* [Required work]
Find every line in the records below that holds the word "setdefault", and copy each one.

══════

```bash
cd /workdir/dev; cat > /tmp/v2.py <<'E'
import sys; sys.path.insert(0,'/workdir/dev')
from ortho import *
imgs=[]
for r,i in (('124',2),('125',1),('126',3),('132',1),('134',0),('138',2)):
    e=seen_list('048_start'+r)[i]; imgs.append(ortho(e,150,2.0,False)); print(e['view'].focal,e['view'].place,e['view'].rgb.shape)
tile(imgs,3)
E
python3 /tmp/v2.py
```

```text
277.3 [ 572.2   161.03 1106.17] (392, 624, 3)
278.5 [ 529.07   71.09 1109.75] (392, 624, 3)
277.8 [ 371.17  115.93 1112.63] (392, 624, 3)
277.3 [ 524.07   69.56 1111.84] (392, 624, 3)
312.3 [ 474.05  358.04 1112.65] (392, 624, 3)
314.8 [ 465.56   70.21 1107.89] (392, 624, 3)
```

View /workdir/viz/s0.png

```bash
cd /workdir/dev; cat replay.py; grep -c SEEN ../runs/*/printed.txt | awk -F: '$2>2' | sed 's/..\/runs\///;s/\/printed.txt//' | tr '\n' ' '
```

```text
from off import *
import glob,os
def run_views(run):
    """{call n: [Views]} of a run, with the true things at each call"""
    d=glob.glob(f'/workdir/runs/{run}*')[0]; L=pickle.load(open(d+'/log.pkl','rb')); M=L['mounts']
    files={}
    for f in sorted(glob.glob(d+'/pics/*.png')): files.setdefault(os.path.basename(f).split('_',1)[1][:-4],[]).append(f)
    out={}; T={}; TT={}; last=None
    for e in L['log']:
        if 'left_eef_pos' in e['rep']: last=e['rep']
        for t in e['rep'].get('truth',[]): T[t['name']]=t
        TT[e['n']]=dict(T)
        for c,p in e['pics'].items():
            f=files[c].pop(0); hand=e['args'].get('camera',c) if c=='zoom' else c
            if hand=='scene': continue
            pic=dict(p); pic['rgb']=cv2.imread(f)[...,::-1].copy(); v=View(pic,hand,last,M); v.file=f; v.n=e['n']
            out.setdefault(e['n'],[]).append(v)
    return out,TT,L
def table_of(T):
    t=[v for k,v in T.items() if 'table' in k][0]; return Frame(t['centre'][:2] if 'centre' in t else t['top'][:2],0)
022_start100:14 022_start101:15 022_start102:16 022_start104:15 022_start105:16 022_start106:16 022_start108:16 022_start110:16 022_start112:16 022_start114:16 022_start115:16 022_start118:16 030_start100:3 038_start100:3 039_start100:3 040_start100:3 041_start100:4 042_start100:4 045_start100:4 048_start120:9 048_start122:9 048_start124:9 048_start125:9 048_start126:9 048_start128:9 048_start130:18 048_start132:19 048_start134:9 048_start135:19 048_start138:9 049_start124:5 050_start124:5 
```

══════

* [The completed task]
    for f in sorted(glob.glob(d+'/pics/*.png')): files.setdefault(os.path.basename(f).split('_',1)[1][:-4],[]).append(f)
            out.setdefault(e['n'],[]).append(v)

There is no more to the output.